Where Have All the Leaders Gone? by Lee Iacocca with Catherine Whitney
Just before the last election, legendary former Chrysler CEO Lee Iacocca, then 82, wanted so much for Americans to take full advantage of the 15th Amendment [“The right of citizens of the United States to vote shall not be denied or abridged by the United States or by any State on account of race, color, or previous condition of servitude,” in case you needed a refresher], he wrote an entire book (with a little help) to prod voters to the polls on November 4, 2008, and make a difference. Almost a full year after the new Obama Administration took office, I strapped on that iPod (which Iacocca gripes about with today’s youth tuning out, but really, it’s an old age issue for me because my diminishing eyeballs get too tired to read the small print) and listened to Iacocca himself rant, rave, and reminisce. And, yes, I thoroughly enjoyed all six-plus hours of his angry-old-man-kindly-old-grandfather schtick. The one thing I might have wished for would be a ‘one-year-after’ epilogue, but perhaps I ask for too much …
Iacocca with his potty-mouthed-tell-it-like-it-is attitude hooks you in immediately … what’s not to love about such straight talk: “Am I the only guy in this country who’s fed up with what’s happening? Where the hell is your outrage? We should be screaming bloody murder. We’ve got a gang of clueless bozos steering our ship of state right over a cliff, we’ve got corporate gangsters stealing us blind, and we can’t even clean up after a hurricane much less build a hybrid car. But instead of getting mad, everyone sits around and nods their heads when the politicians say, ‘Stay the course.’ Stay the course? You’ve got to be kidding. This is America, not the damned Titanic. I’ll give you a sound bite: Throw the bums out!”

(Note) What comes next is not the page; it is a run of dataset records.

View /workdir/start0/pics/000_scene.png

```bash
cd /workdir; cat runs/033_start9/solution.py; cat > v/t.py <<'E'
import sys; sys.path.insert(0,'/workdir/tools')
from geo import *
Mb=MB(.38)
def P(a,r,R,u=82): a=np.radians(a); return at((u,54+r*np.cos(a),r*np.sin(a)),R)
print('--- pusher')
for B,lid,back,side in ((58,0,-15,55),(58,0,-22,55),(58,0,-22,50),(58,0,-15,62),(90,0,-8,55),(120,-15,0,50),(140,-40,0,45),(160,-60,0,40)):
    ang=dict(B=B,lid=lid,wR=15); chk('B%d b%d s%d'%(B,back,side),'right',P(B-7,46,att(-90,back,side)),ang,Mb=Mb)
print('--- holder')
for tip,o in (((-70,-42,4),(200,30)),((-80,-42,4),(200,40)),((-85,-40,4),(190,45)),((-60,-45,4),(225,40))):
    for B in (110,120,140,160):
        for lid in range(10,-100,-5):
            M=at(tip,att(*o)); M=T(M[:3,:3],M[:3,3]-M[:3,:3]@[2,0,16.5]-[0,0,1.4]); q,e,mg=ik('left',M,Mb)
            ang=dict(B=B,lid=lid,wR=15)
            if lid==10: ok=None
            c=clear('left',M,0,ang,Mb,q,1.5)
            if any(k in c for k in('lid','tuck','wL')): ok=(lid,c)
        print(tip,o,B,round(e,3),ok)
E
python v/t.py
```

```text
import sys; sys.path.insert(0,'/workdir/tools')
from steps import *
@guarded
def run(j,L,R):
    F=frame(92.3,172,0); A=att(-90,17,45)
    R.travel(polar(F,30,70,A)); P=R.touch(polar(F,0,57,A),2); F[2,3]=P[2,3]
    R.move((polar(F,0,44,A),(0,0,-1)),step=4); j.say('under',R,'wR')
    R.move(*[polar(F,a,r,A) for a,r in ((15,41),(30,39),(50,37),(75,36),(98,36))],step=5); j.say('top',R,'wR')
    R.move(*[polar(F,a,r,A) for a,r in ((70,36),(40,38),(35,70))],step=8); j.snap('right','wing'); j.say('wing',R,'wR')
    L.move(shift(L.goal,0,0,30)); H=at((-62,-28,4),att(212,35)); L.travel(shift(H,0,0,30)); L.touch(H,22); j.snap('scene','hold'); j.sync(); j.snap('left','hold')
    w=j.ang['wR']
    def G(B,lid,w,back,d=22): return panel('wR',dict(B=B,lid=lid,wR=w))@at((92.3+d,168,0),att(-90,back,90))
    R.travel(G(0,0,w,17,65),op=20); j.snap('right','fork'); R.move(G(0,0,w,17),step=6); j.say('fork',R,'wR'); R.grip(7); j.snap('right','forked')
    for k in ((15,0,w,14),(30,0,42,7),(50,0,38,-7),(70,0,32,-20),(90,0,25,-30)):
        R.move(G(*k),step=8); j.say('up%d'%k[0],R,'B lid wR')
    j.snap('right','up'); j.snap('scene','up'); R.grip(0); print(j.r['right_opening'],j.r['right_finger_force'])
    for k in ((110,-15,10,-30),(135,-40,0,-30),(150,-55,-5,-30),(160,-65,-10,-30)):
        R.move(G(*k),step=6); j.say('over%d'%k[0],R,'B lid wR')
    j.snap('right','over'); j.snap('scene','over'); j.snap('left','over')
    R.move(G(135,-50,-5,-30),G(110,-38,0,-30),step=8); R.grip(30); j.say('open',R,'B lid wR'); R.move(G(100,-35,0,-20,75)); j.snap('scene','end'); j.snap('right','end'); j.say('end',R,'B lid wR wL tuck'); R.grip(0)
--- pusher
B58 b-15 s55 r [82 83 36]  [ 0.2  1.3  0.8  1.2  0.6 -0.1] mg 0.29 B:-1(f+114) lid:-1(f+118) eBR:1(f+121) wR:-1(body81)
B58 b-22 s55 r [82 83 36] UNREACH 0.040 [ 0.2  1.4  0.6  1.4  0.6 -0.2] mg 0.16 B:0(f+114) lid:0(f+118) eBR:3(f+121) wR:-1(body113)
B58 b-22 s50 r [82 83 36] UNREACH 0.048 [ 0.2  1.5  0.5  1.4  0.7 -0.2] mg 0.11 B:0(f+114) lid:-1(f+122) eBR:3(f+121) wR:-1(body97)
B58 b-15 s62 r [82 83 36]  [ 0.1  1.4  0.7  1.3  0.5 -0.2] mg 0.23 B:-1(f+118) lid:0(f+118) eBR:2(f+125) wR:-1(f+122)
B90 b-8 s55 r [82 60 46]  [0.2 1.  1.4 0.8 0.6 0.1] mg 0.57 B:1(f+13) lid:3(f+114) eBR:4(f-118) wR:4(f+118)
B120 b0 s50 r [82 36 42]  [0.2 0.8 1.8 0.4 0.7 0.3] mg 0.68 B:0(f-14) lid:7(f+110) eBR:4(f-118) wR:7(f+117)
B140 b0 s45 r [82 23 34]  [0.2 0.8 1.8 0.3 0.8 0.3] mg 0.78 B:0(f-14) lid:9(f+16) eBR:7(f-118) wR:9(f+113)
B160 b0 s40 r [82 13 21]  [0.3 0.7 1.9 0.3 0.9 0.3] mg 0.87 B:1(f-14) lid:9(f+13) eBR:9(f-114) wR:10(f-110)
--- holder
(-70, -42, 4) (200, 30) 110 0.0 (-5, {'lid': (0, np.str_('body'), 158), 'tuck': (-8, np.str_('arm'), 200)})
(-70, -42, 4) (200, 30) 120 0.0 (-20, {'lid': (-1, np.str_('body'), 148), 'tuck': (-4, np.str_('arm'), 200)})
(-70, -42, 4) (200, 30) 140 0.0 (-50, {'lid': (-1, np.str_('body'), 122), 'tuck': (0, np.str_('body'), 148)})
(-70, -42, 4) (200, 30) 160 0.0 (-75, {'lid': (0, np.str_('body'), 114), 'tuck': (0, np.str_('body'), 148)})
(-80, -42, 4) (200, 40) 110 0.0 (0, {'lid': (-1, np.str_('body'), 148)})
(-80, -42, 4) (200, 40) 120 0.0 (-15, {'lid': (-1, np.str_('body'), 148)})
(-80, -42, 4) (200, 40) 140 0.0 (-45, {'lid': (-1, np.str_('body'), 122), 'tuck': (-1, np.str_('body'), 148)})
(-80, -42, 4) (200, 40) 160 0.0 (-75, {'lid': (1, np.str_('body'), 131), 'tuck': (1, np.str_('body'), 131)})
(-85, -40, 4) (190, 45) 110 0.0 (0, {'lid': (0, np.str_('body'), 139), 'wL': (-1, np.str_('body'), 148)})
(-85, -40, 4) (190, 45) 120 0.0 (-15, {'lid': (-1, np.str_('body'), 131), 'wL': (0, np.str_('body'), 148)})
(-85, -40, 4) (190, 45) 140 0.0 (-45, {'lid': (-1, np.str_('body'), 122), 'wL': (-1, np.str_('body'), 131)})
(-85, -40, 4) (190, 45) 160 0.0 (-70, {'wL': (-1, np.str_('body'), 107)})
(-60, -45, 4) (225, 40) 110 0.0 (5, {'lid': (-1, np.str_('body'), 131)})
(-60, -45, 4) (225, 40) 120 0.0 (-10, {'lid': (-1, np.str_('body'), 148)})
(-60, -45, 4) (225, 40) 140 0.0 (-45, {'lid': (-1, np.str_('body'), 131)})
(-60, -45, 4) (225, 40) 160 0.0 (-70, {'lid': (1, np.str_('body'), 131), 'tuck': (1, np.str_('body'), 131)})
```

And one year later, throw the bums, we did … so someone was definitely listening. Famous for having given the baby-boomers the Mustang while at Ford (from which he readily admits he was fired) to then giving said boomers the mini-van when they grew up and had families while at Chrysler (which he saved from virtual obscurity, only to watch broken-heartedly as it was subsumed by Daimler-Benz), Iacocca begins his treatise with all the reasons the old administration had to go. Even though you might not glean anything new as the problems were so ubiquitous, Part 1 is still worth a few good chuckles to hear it all again. From leaders (or lack thereof), Iacocca moves to “Where have all our friends gone?,” free-versing about how the U.S. has burned quite a few international bridges, not the least of which is a humorous spin on the whole ‘freedom’ fries fiasco on the Hill.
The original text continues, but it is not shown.